I warned him, he tells himself, navigating streets he doesn't truly see. I told him to quit. I told him what I'd do if he didn't. He didn't listen. And now he'll realize that he shouldn't waste his time with me.
He'll leave him alone.
Nobody can find him in the woods. Nobody will think to look for him in the woods--he's certain that the warehouse isn't a safe hideout, not this soon after the party, but the woods are quiet, a reprieve from the busy life of the city. Dante sets up camp, then drives back home, abandoning his car in its usual parking spot and changing into running gear to head back out. He's already abandoned his phone, left to run out its charge slowly on his bed. He sees the light indicating he's got new messages, but Dante can't bring himself to check them. If it's Ardyn, he might be tempted to unload everything that's bothering him, and if it's Ari, he's worried he might not be able to hold on to what little composure he has left. So he leaves the phone untouched, leaves his house, and sets off at a sprint toward the woods.
Dante isn't sure how long or how far he goes, trying desperately to outrun the anxieties weighing him down. The exertion does him good, pushing his body to go farther, just a little bit farther until at last he has to drop to a walk, gasping for breath. And then he pushes himself again, trying to run every last little bit of nervous energy out of his body before he finally starts back to camp.

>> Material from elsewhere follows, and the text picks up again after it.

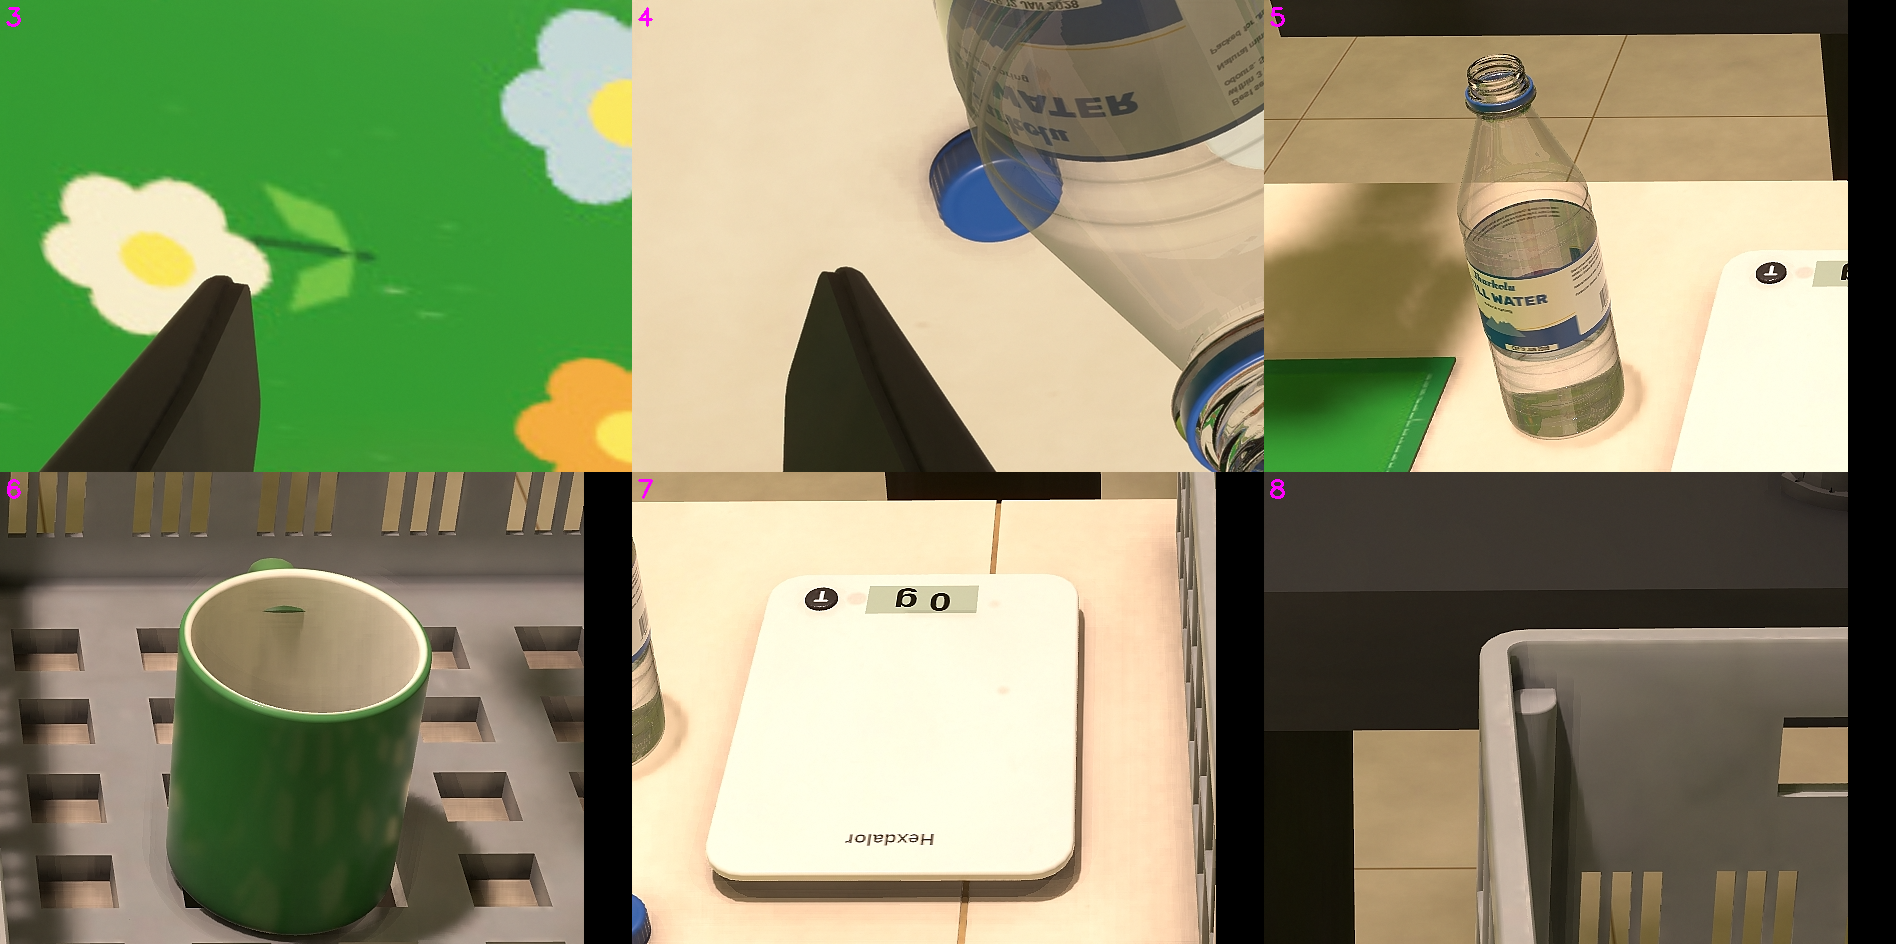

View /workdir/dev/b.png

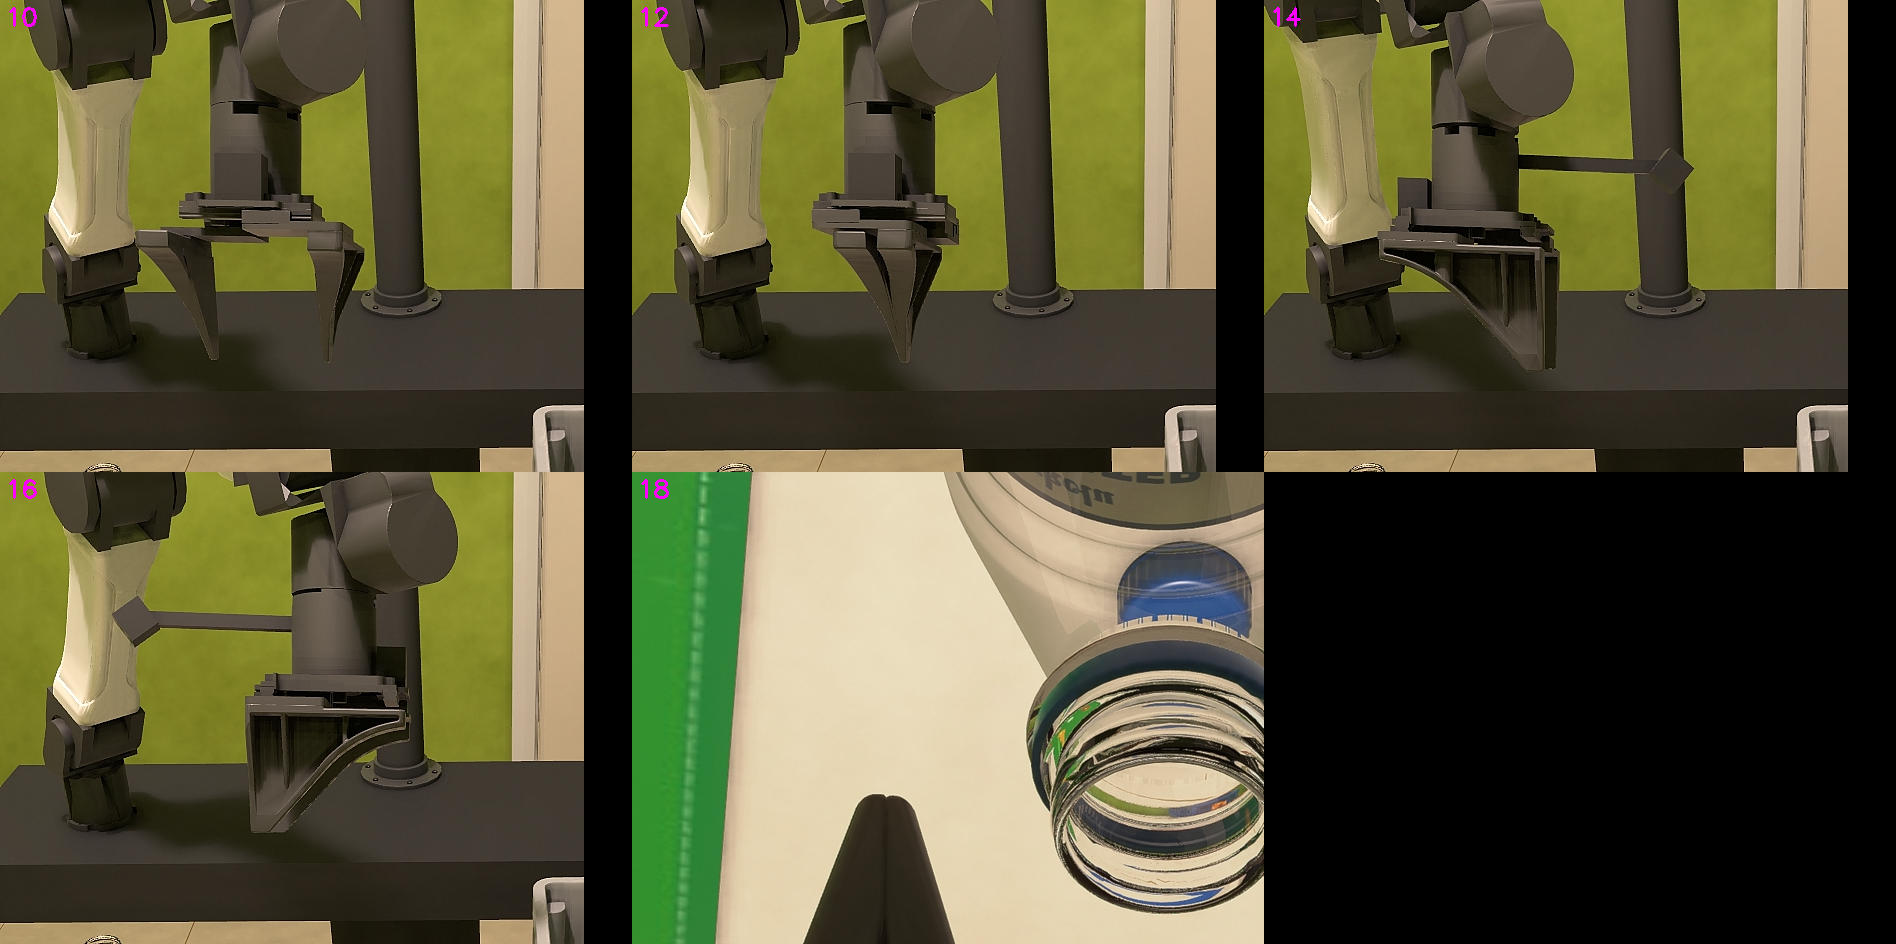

He's exhausted by the time he gets back, the sun beginning to drop low in the sky and the temperature to drop. He builds a fire as night falls and reaches into his bag, pulling out one of the two bottles of whiskey he's brought with him. It's a dangerous, slippery slope, Dante knows, treating emotions with alcohol, but he doesn't know what else to do in this moment and if nothing else it will give him a reprieve for the night. So he drinks, the first couple shots doing little to ease what is rapidly becoming a spiral of self-deprecation and bitterness, the later shots warming in his veins and bringing a smile (at last) to his face.
He stands in the night, pacing and swinging and talking to himself as he circles the fire, laughing as he stumbles over his own two feet and watching the logs crackle and send up sparks into the night air. He stares up into the night sky, thinking about Ari and the time he's spent with her looking up at these same stars, and in that moment his heart doesn't hurt--Dante's too warm for his heart to hurt, too full of an artificial happiness that will eventually fade away.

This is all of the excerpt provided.